Ross Macdonald
Ross Macdonald, Sir John A. Macdonald or John Ross Macdonald ( born June 2, 1915 as Kenneth Millar in Los Gatos, California, † July 11, 1983 in Santa Barbara, California ) was an American writer and lecturer.
Life
After he originally John Macdonald had called, he changed his pseudonym Ross Macdonald, in order to avoid confusion with the same crime writer John D. MacDonald. Ross MacDonald was married to the novelist Margaret Millar.
The central theme of detective novels Macdonalds are reprobates young people and blame their parents. Most novels Macdonalds include branching, reaching far back into the past criminal involvement, the private detective Lew Archer be resolved by. Macdonald led thus one of the first crime writers of the genus to the ideas of psychoanalysis.
In addition to Dashiell Hammett and Raymond Chandler Ross Macdonald is one of the most important representatives of the hard school of the detective novel. James Ellroy calls him as one of his role models.

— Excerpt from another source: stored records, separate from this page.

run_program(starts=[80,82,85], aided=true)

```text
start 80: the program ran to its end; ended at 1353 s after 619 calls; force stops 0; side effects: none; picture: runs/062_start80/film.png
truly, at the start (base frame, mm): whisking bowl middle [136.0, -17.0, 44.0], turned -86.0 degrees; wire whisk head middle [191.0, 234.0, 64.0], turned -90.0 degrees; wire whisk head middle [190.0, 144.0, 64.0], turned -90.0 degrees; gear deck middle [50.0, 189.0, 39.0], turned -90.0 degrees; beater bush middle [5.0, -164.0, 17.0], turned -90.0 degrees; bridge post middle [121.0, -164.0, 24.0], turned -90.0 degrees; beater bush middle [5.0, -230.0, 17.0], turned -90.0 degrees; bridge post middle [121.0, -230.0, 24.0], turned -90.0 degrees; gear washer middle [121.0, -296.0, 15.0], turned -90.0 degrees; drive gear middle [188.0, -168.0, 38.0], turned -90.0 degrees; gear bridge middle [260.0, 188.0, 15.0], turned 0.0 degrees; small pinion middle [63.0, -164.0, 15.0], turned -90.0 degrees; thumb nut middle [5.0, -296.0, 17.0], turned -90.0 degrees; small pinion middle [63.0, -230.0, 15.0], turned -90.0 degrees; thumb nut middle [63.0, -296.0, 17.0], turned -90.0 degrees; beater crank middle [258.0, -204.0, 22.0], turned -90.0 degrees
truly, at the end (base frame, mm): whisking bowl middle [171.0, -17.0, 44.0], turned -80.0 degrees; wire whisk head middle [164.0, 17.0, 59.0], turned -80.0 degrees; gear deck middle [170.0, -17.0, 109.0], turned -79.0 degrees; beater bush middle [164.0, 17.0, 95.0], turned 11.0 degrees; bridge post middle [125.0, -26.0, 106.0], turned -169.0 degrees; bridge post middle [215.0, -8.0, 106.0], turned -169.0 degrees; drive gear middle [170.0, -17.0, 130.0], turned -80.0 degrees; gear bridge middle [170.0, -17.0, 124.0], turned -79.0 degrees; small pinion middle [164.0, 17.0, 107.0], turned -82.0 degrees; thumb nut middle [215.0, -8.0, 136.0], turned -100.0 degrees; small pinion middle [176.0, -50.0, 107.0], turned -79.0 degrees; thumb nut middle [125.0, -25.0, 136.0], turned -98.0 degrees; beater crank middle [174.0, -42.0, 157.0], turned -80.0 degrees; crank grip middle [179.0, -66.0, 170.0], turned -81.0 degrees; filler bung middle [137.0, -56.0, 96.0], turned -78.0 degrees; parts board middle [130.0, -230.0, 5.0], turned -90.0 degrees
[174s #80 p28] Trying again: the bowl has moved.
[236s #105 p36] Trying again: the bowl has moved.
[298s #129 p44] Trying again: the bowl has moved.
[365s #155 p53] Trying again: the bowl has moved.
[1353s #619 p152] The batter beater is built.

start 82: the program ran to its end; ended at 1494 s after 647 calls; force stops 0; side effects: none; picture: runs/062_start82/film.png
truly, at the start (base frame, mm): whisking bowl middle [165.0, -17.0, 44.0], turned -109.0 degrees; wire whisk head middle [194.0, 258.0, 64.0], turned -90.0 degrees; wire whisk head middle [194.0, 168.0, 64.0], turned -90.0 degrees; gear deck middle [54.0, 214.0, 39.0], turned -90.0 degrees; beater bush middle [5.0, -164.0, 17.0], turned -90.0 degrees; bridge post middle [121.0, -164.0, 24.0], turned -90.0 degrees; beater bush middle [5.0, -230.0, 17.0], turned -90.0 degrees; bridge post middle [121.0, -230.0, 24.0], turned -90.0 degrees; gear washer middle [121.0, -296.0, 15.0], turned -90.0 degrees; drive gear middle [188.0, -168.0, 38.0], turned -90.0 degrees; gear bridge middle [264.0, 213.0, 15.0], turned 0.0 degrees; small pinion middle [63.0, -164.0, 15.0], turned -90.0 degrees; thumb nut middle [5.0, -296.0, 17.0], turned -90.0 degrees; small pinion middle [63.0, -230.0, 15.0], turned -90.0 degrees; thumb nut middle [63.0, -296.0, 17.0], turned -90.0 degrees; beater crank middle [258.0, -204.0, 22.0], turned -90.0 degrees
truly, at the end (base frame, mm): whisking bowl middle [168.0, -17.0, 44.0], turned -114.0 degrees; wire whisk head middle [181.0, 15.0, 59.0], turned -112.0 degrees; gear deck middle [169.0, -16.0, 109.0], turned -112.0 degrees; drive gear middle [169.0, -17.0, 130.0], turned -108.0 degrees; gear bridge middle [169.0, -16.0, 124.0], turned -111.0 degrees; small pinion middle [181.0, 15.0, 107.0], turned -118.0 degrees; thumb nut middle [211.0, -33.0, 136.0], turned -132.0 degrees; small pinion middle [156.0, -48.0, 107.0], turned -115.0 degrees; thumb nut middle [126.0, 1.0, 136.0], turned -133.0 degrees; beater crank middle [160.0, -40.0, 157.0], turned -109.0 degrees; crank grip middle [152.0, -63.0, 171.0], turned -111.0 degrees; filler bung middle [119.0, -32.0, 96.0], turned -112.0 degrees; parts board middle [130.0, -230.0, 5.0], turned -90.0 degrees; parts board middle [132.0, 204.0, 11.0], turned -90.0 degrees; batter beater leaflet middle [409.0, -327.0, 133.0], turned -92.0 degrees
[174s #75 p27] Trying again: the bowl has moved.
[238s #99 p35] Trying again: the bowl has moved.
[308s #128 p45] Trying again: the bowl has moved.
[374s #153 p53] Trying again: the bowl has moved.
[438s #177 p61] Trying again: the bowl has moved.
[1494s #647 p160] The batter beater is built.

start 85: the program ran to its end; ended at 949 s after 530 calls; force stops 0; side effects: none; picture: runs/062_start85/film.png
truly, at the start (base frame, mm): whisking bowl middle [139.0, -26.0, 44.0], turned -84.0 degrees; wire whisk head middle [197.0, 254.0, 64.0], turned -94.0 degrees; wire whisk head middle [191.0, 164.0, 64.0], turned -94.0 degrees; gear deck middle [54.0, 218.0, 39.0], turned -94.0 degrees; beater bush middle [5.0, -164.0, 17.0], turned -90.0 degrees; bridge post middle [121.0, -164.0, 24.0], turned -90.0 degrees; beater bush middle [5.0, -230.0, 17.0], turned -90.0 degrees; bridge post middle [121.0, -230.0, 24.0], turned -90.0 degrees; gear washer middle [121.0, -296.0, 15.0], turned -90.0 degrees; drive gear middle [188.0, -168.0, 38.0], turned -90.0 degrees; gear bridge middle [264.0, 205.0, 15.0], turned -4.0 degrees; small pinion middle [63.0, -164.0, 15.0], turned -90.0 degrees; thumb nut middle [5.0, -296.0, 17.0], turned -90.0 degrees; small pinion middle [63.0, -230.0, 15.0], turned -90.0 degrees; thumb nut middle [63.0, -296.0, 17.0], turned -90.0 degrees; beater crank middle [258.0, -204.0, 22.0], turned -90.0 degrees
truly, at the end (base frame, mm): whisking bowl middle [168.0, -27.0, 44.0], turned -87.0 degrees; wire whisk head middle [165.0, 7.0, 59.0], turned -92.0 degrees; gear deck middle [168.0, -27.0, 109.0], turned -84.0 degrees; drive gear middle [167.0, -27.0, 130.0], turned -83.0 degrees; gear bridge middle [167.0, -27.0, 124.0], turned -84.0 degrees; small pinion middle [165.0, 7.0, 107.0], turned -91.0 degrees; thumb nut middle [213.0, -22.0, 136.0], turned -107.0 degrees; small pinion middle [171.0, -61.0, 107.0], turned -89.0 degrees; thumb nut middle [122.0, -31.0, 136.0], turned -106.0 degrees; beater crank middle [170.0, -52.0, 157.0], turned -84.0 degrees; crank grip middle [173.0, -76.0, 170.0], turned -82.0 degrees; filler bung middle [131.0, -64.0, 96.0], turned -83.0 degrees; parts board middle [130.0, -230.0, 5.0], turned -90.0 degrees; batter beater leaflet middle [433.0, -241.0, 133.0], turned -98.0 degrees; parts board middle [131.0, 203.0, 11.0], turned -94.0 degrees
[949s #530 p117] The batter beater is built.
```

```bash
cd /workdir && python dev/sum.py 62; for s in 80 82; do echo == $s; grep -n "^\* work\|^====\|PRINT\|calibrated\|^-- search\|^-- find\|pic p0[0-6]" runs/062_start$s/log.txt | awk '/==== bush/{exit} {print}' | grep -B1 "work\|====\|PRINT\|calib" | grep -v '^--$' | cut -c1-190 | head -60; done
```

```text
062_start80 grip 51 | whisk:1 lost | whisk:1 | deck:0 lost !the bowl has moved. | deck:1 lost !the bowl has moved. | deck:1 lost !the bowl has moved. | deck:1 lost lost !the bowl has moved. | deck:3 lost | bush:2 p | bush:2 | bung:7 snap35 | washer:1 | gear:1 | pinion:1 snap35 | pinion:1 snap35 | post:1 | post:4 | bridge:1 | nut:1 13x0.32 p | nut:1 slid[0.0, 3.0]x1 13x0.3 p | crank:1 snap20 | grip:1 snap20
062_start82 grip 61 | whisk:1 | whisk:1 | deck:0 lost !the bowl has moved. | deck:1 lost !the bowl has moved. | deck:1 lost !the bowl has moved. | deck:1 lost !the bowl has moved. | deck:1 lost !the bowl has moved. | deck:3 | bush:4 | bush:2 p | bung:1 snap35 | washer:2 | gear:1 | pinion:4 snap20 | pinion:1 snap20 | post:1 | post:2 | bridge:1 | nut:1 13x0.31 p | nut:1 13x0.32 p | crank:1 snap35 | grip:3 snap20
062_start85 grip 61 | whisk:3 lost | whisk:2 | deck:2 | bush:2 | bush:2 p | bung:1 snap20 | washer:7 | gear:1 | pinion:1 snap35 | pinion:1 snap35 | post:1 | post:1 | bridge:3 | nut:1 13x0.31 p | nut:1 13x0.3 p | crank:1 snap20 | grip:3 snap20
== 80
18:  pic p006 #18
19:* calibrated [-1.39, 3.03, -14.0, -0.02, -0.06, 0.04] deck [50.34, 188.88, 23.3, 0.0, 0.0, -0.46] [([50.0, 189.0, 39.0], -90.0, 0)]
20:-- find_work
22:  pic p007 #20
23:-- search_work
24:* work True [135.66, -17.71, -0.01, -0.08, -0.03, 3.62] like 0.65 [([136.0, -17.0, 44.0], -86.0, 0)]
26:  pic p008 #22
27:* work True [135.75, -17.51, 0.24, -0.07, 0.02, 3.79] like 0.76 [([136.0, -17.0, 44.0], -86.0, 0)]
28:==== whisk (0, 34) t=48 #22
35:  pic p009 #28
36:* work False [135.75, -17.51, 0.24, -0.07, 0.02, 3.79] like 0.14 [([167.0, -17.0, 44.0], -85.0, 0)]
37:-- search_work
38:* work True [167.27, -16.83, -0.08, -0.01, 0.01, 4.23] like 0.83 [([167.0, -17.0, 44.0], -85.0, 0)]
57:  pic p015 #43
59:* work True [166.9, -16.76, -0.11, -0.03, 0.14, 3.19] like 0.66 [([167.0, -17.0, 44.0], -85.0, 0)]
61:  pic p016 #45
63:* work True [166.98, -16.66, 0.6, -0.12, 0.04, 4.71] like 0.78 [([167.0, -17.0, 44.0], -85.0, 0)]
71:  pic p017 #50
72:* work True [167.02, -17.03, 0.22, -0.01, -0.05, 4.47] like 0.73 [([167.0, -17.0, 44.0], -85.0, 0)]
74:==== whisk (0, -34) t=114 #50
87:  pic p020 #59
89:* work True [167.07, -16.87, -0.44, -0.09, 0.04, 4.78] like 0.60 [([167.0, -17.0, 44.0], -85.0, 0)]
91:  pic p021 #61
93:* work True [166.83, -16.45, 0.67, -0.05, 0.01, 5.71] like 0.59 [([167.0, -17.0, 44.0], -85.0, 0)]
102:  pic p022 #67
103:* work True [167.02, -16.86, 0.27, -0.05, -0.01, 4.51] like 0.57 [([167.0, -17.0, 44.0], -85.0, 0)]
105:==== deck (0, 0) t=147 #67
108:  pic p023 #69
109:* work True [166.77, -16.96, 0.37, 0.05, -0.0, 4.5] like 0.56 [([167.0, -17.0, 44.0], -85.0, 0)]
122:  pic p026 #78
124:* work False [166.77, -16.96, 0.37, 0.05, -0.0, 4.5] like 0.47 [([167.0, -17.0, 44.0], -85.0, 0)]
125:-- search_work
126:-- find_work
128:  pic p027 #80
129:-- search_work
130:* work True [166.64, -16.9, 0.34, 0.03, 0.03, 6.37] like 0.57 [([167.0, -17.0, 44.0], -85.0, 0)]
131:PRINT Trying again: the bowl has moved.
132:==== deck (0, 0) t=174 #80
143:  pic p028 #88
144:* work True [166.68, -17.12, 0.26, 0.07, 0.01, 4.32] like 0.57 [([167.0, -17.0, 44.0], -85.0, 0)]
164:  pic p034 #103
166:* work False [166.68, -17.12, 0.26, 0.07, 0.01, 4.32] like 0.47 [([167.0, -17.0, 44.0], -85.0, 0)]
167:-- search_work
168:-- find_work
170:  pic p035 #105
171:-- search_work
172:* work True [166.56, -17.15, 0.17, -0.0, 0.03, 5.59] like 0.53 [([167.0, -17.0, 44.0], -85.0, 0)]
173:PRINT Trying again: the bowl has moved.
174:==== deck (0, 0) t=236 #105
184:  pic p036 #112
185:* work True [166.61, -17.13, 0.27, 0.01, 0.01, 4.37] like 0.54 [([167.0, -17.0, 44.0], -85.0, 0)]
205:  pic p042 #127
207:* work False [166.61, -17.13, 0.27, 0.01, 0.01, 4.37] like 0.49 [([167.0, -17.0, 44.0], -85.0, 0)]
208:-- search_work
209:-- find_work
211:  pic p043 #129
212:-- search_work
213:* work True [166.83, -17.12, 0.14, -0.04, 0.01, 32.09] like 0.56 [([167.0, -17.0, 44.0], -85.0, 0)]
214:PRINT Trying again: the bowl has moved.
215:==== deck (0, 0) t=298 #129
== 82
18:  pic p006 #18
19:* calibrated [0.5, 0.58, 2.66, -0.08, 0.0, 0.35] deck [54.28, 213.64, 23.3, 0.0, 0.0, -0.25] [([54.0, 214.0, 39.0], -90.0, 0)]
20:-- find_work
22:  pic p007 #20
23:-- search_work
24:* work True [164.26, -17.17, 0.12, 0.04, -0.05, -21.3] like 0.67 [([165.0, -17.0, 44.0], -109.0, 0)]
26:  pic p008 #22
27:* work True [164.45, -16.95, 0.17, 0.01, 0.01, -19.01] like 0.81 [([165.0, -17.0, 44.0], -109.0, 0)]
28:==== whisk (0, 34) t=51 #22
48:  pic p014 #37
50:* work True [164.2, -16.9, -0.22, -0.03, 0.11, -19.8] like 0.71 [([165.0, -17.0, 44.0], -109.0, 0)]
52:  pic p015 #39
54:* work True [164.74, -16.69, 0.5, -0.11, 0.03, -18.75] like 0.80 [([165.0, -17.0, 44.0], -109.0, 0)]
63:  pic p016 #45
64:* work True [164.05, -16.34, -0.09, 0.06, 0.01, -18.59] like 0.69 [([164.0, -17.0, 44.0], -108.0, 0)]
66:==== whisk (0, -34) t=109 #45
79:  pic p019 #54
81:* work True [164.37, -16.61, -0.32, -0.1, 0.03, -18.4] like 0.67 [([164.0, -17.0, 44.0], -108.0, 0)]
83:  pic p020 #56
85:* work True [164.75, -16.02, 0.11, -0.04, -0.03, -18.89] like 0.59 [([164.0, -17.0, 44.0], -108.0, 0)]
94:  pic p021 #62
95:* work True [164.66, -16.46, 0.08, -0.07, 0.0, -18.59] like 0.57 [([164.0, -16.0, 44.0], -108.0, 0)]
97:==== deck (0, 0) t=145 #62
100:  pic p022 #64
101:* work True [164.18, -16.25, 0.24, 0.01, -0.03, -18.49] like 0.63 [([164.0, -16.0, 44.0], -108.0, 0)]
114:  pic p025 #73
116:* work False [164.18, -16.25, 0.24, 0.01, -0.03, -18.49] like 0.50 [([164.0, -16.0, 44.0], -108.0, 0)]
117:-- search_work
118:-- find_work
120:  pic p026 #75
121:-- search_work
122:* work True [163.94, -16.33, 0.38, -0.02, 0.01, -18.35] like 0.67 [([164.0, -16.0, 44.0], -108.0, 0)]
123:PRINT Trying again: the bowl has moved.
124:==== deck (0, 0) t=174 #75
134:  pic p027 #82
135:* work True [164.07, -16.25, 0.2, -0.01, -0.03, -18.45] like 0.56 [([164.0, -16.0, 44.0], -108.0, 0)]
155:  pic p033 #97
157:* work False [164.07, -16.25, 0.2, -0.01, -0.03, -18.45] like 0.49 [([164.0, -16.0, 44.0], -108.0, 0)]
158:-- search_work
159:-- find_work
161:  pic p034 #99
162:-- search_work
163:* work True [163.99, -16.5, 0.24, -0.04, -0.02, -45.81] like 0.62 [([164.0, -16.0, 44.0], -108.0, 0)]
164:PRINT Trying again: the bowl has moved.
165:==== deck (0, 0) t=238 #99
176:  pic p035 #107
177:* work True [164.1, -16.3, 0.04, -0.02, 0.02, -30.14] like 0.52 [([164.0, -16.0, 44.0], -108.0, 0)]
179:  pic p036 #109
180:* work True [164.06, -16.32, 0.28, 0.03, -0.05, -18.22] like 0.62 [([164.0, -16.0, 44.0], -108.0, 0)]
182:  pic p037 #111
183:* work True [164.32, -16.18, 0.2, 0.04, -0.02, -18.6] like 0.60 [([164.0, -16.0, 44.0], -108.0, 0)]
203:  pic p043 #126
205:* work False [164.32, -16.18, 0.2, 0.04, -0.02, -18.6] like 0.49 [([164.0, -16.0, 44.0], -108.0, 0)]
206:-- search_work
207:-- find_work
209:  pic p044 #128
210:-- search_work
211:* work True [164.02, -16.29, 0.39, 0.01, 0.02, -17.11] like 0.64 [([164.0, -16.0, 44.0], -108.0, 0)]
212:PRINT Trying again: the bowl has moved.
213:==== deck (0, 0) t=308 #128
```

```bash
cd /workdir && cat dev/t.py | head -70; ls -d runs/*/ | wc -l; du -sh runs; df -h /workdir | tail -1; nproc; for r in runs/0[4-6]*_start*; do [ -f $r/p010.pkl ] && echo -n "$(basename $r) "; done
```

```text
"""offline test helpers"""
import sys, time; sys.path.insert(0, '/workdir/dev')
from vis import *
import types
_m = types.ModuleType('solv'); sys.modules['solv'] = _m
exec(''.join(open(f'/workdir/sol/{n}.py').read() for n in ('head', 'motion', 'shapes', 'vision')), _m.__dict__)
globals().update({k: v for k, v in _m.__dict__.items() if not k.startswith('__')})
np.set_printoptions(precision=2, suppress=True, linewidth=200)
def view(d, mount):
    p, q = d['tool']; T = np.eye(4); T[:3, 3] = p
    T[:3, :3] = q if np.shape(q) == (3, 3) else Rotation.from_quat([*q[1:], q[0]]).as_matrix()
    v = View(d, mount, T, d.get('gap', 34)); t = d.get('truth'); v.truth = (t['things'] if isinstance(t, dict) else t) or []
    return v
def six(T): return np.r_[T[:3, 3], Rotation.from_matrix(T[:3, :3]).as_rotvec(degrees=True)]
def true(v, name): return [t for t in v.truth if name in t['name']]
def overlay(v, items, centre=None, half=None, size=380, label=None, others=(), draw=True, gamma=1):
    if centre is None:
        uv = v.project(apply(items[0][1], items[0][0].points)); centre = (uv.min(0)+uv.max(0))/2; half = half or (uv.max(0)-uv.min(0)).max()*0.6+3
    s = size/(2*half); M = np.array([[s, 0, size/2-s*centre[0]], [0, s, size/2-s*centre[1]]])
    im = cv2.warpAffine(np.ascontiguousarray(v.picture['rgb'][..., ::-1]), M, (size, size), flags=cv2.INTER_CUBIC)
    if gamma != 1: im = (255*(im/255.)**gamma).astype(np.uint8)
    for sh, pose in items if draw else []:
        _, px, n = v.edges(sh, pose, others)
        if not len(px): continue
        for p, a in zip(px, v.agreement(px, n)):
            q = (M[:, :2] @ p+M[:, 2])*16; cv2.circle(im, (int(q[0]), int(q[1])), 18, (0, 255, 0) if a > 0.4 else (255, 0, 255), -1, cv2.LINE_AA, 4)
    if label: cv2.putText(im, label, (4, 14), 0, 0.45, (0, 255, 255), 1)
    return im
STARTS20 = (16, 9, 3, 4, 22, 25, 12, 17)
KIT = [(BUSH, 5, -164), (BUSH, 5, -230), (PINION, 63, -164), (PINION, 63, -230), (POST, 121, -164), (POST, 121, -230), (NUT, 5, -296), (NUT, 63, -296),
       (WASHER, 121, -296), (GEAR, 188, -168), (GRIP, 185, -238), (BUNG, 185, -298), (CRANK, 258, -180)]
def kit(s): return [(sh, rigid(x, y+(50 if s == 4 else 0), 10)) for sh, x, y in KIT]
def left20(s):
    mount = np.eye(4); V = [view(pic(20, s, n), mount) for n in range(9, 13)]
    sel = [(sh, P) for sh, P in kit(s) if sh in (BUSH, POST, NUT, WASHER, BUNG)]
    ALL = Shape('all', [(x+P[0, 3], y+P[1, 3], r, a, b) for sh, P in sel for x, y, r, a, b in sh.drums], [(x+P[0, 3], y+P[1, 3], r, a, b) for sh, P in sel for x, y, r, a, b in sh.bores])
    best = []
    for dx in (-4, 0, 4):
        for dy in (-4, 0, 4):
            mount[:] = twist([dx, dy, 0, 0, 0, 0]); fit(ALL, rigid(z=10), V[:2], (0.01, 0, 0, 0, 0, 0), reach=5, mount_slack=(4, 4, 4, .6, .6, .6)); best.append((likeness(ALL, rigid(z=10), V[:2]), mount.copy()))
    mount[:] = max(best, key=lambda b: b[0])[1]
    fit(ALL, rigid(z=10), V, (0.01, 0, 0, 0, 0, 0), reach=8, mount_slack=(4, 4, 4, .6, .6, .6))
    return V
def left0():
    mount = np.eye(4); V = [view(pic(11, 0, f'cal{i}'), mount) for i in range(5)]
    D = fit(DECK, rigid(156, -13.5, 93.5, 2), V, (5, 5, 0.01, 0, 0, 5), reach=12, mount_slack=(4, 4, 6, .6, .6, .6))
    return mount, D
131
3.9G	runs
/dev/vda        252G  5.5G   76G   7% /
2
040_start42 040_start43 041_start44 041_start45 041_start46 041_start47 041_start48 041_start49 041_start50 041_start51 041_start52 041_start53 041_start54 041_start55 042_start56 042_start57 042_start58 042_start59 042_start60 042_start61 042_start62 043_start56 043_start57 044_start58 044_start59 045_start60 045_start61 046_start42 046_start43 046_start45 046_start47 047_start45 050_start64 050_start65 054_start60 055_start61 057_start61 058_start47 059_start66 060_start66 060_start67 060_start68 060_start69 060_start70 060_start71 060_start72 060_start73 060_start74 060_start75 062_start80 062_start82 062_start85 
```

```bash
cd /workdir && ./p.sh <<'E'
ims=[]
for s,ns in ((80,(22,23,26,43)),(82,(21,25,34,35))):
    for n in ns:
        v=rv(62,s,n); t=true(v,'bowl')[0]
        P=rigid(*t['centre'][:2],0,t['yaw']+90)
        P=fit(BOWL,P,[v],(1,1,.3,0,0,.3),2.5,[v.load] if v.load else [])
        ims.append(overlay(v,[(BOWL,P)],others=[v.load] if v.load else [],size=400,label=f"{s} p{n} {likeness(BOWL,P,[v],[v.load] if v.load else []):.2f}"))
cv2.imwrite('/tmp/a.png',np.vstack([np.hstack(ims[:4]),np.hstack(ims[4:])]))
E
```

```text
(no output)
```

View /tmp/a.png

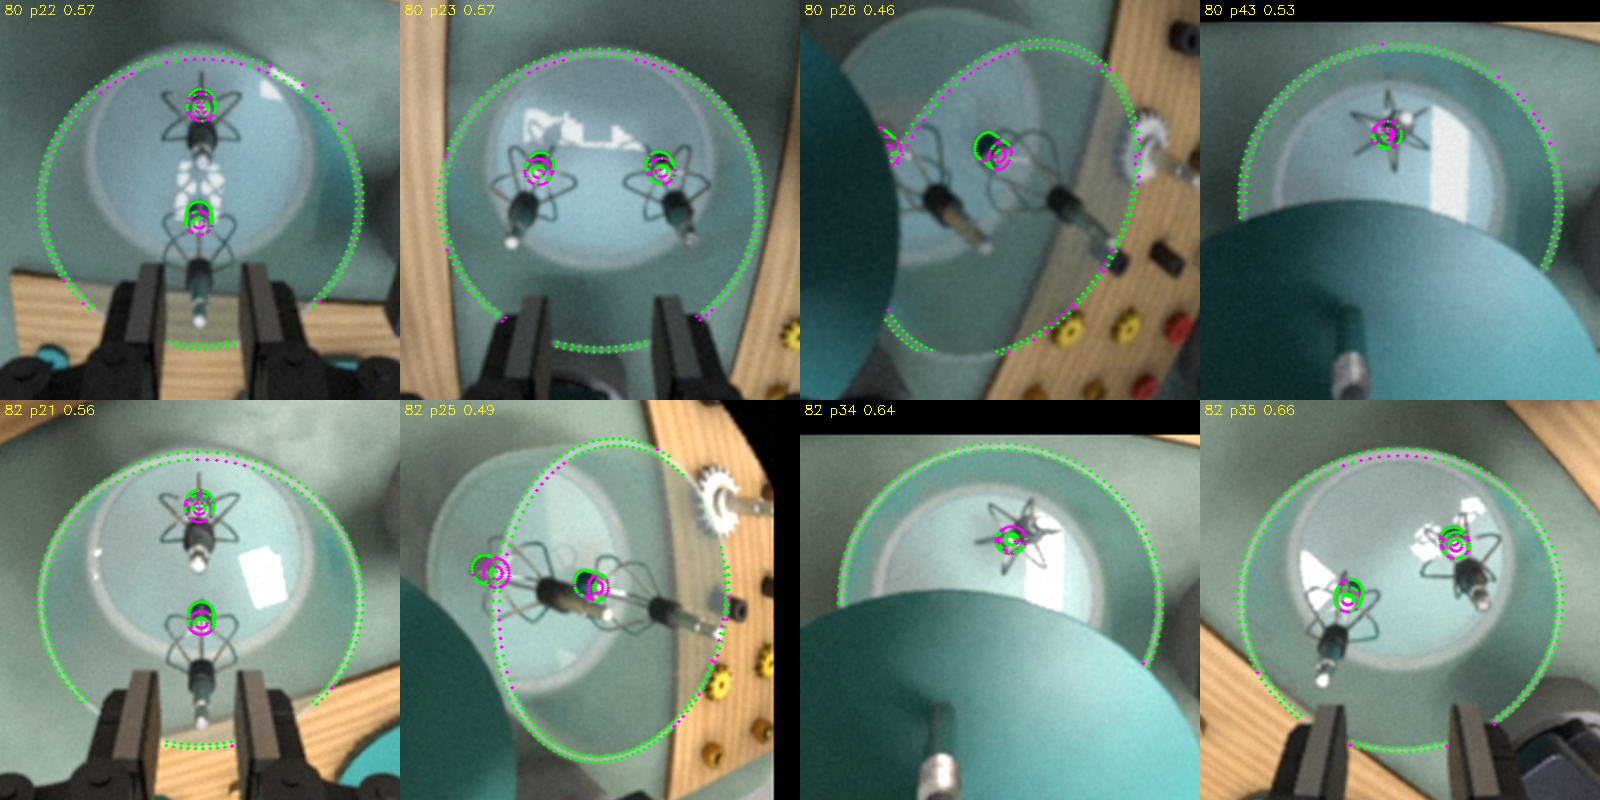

Two Lew Archer novels have been made into a film starring Paul Newman as a detective ( Harper, 1966, The Drowning Pool, 1975); However, the investigators say in the movies, for legal reasons Harper Archer instead.
Ross Macdonald died in 1983 from Alzheimer 's disease.
Works
The crime novels were published in 1968 in German from Random House and by Diogenes.
Lew Archer novels without
Lew Archer novels
Narrative volumes
Non-fiction
Films
There was also a mini TV series with six episodes ( Archer, 1975) with Brian Keith in the title role.